Anche la Convenzione Quadro di Faro sul valore del patrimonio culturale per la società dell’Unesco del 2007incoraggia la riflessione sul ruolo dei cittadini nel processo di definizione, creazione e gestione dell’ambiente culturale nel quale la società si sviluppa.
La conferenza di presidenza austriaca del Consiglio d’Europa su SSH Impact a Vienna del 28-29 novembre 2018 è stata aperta dal ministro federale austriaco dell’istruzione, la scienza e la ricerca, Heinz Faßmann, che ha insistito sul fatto che le sfide del nostro tempo non possono essere risolte solo dalle scienze naturali e l’ingegneria, poiché anche la ricerca nelle SSH produce innovazione.
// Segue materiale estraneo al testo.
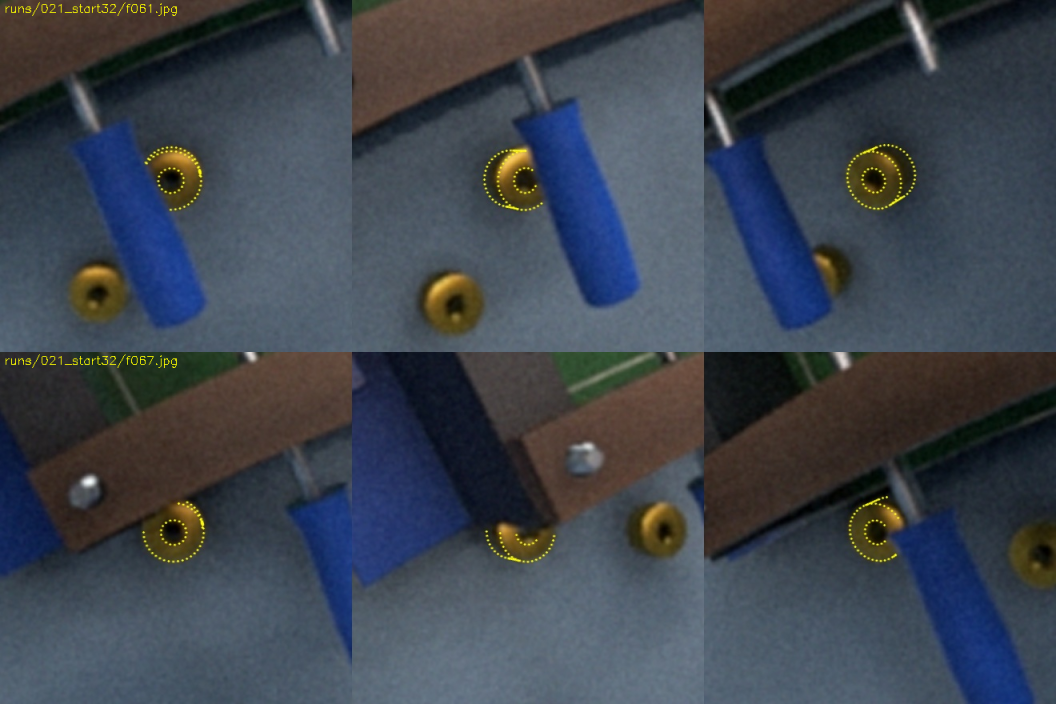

Inoltre, tutte le discipline devono lavorare assieme e la prospettiva critica e auto-riflessiva delle scienze umane e sociali è indispensabile perché mette costantemente in questione gli schemi stabiliti.
In Horizon 2020, al di là della sfida sociale 6, l’approccio proposto era quello del cosiddetto embedding, secondo il quale la riflessività non solo non sarebbe mai dovuta venir meno, ma sarebbe stata anzi valorizzata dall’esplicita richiesta (da valutare per le graduatorie dei progetti) che gli scienziati, le pratiche scientifiche, il governo della scienza e la società stessa divengano più riflessivi, ad esempio per ripensare l’intelligenza artificiale, il potenziamento umano, la frammentazione del sapere, la capacità di concentrazione e l’accesso ai dati.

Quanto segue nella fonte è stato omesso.